= Overprinting =

Process of printing one color over another

}

Comparison of a knock-out with and without trapping, and overprinting for perfect and imperfect registration.

Rows are as follows:

Overprinting refers to the process of printing one colour on top of another in reprographics. This is closely linked to the reprographic technique of 'trapping'.

Printing text and thin graphic elements like lines as overprints when they overlap solid colors or photos to improve readability is very common. On such a small surface, the opacity of black ink is sufficient to prevent the colors it covers from showing through. If the surface area increases, the superimposed colors may appear; in this case, trapping or a rich black ink should be used.

Before digital processing, this was the default overprinting method, the simplest since it didn't require the additional operation to create a knockout. The PostScript page description language, used by the printing industry since the mid-1980s, conversely creates a knockout by default. Many page layout programs therefore specifically handle the black text in overprints.

Another use of overprinting is to create a rich black (often regarded as a colour that is "blacker than black") by printing black over another dark colour.
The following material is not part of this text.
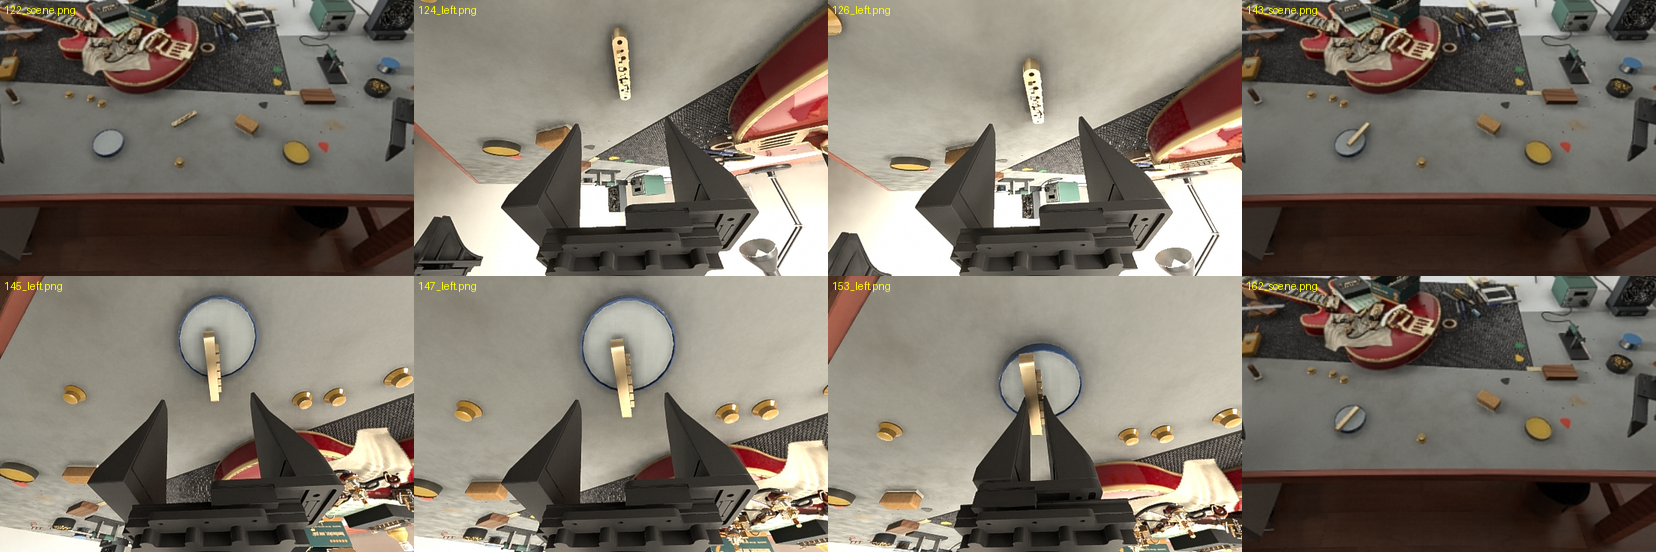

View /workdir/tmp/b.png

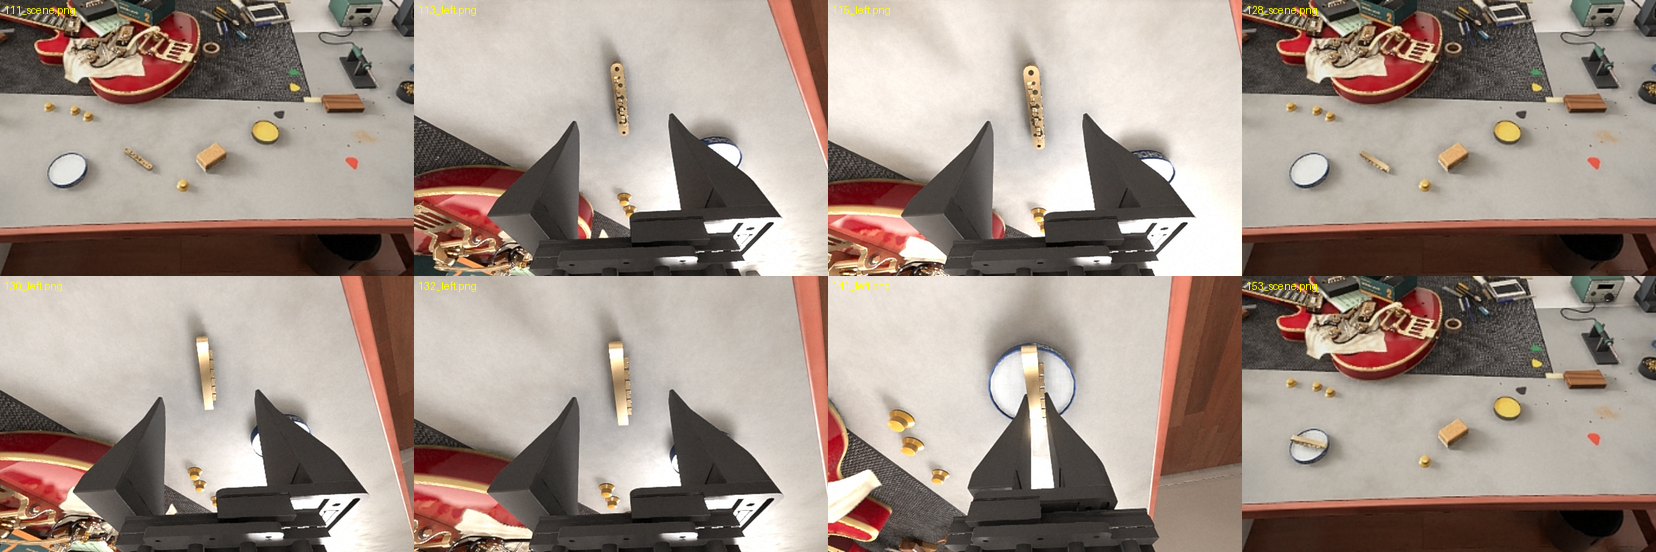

It is also the term used in the production of envelopes customised to order by printing images (such as logos) and texts (such as slogans) on mass-produced machine-made envelopes; the alternative way of producing such envelopes is to print "on the flat" and then cut out the individual shapes and fold them to form the envelopes. However the latter method is generally only economically viable for large print runs offering returns to scale.

Overprinting also refers to the printing of additional information onto self-adhesive labels and product packaging. "Best Before", "Use By" dates and batch codes are printed in situ onto product
packaging as the items are packed. Generally thermal printers, ink jet printers or laser printers are used.